There are plenty of people and outlets left doing good work. I’m not going to fall into the trap of listing all the good folks who are still doing “real” journalism or “real” criticism about video games. There should be more!1
But increasingly, journalists have been asked to pull double shifts, to clock in as marketers, managers, and financial strategists on the side2 — a confounding trend when you consider the fact that publications employ (and handsomely compensate!) business people and publishers. A few months ago, I wrote about esports journalism, and the feeling that it had become an exercise in perpetually pouring concrete to set the foundation for a structure that would never be built; paving miles of road to nowhere. For so many, the job isn’t about journalism anymore. Online publishing is a fucked up management sim: How much shit do I have to shovel to keep the lights on? What parts of myself — what ambitions — do I need to jettison to keep my job?3
An aside…
I’d like to offer a mini-defense of what people often call SEO bait. It can be really rewarding to spend a few hours writing something that 1) gets a lot of traffic and 2) thereby serves the demands of a lot of readers. There’s nothing inherently wrong with stories that are optimized for search. All that means at its core is that a lot of people care about something at a particular moment; if you have the expertise, it’s good to perform a public service and cover that thing. People don’t necessarily want a 4,000 word feature about what TenZ’s crosshair is, or what the best iPhone games are.4
But…
Those stories can’t be the only thing. The bargain, as I’ve written before, used to be that fluffy, “easier” news stories did the heavy lifting with respect to traffic; that, in turn, enabled some journalists to chase more complicated pieces that might not pay off for the publisher but which could spur social change and maybe even bring in an award or two.
Waypoint unabashedly chased the latter half of that equation, publishing criticism that tested the bounds of video game discourse. It was heady, thoughtful, sometimes-academic but still approachable, and curious as a matter of principle. And it accepted pitches and chased ideas that simply would not have had a home anywhere else in the tier 1 video game publishing ecosystem.5
Waypoint’s closure shuts a door that will be hard to reopen, simply because the economics of online publishing suggest that what Waypoint did should not have been done, even if as a reader (and I imagine management seldom reads its own product) it was evident that the work Waypoint did was indispensable. (I am not really interested in cataloguing all of the great work Waypoint did to prove why it mattered, but here are two pieces that I think illustrate my point: Inside the Gaming Library at Gitmo, America's Controversial Military Prison, and ‘Kentucky Route Zero’ Pays Off on Nine Years of Hope and Doubt).

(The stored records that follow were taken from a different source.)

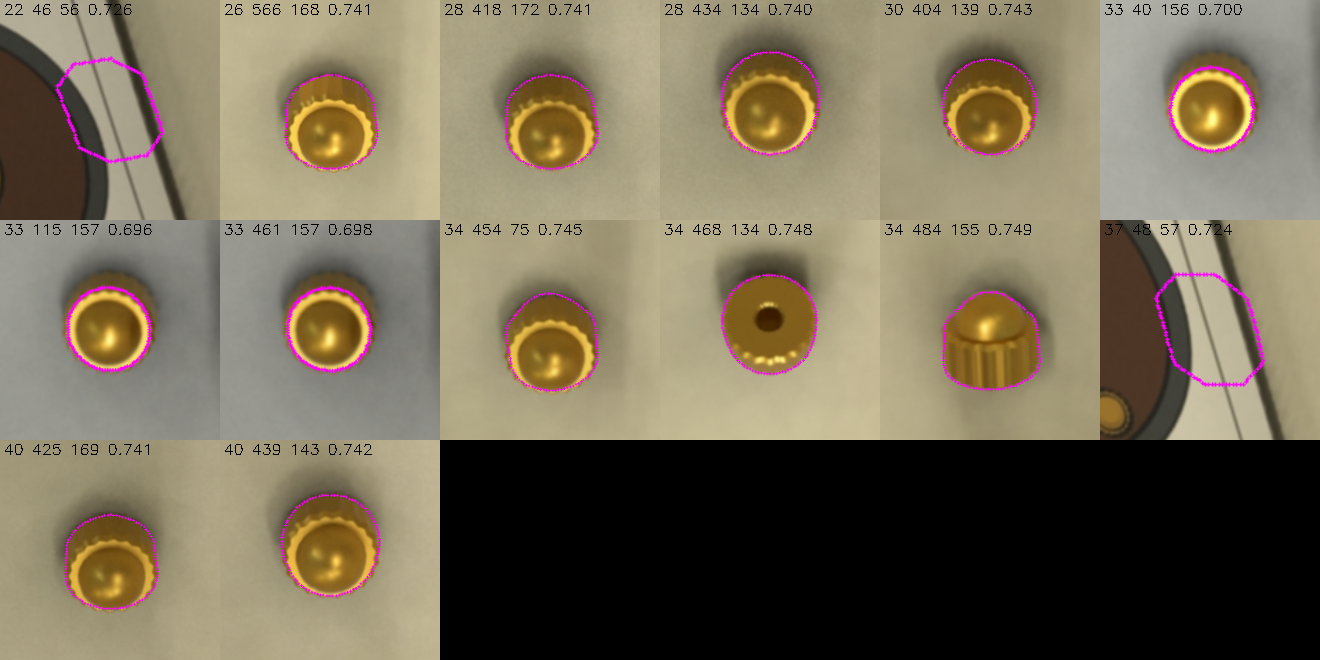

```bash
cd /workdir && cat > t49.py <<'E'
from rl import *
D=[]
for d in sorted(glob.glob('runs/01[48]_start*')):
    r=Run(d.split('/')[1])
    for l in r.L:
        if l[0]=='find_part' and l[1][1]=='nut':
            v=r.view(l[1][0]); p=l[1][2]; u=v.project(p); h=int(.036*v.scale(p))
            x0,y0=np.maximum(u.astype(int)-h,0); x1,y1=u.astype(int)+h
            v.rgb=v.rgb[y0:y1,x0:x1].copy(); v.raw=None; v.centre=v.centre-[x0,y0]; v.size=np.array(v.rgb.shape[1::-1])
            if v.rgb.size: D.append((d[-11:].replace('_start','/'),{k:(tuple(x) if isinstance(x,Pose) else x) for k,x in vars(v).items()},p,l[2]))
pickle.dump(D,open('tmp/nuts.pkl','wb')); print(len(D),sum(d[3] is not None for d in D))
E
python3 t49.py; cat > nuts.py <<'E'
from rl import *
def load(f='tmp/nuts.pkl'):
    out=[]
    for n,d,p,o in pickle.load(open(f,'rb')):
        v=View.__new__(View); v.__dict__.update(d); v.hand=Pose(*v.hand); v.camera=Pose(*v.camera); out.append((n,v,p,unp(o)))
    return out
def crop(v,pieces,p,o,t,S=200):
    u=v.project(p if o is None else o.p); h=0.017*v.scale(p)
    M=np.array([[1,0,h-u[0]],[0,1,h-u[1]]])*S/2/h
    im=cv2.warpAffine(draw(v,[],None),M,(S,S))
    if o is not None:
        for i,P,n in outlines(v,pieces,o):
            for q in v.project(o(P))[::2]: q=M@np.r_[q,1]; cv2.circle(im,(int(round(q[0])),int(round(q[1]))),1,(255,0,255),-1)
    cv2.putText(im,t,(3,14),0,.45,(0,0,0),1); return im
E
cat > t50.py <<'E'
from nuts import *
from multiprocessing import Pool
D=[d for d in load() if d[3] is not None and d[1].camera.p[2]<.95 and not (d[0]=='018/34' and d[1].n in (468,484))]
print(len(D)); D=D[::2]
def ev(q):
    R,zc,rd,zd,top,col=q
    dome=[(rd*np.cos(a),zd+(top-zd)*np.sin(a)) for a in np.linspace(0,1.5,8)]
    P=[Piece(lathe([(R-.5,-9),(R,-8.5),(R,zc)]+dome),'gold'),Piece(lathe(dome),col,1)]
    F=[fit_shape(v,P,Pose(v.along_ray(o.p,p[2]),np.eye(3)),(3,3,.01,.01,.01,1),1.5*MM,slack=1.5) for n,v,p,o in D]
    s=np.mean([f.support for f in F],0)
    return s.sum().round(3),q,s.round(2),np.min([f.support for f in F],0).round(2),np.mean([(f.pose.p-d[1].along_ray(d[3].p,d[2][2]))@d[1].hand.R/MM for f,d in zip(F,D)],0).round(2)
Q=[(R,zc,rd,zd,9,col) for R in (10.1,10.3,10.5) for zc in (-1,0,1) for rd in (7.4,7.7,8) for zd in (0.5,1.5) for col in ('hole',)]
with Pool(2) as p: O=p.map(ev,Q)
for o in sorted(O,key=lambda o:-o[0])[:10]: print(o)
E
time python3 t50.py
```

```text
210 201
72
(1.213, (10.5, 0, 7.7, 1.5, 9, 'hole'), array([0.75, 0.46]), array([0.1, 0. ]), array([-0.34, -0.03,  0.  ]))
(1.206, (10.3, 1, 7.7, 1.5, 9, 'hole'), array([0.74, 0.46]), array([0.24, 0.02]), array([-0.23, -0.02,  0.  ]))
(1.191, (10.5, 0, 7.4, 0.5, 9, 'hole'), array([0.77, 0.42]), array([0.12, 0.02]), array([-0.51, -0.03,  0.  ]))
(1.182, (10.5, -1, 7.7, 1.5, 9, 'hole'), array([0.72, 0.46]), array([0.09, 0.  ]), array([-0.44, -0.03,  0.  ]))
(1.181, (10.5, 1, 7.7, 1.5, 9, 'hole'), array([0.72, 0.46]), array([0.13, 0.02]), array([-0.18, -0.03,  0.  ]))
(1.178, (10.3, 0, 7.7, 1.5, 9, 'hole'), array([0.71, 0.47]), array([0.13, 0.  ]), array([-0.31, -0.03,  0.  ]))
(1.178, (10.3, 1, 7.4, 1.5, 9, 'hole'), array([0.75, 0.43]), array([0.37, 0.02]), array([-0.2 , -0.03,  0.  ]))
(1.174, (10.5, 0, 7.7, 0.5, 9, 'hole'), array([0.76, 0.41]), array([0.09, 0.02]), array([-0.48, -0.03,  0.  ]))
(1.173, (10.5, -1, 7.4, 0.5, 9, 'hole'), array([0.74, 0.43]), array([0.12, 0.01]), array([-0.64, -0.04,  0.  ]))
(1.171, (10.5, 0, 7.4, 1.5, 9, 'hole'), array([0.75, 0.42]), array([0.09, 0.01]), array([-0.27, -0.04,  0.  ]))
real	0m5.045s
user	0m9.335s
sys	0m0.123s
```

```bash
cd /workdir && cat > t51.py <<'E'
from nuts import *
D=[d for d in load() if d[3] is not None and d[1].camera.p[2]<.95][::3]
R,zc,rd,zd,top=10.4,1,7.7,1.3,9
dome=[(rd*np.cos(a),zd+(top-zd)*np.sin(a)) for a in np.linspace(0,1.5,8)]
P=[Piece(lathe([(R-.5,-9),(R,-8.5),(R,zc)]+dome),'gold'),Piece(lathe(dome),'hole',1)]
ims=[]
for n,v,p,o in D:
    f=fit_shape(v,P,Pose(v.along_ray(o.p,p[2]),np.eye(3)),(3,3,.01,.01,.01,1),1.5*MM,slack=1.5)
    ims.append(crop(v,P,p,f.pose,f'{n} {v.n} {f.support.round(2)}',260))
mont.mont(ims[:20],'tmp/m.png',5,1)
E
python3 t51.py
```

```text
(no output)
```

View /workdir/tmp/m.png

When national news outlets took the lead on the story of Jack Teixeira, the 21-year old Air National Guardsman who leaked reams of classified documents to his buddies on the gaming chat platform Discord, I started writing an optimistic draft about how, on the whole, traditional journalism was handling the story pretty well. That story wasn’t about games per se, but it had all the weirdo modifiers and adjectives (leaker, chat room, gaming!) that so often stunlock traditional journalists. That most of the coverage of Teixeira and Discord seemed relatively clear-eyed and straightforward was a sign to me that, maybe, gaming had reached a point where no matter what, readers who care about games would still largely be well-served by the media.
I still think that’s true. But I also see Waypoint’s existence as a litmus test of a healthy culture. If games journalism is a garden, Waypoint was proof that it was not a monoculture, that games journalism could be more than just announcements, or business news, or 2-3 well-known feature writers crunching to try and cover as much as possible because, if not them, who?
Now the garden is dying, maybe even dead. Who knows what will be paved in its place.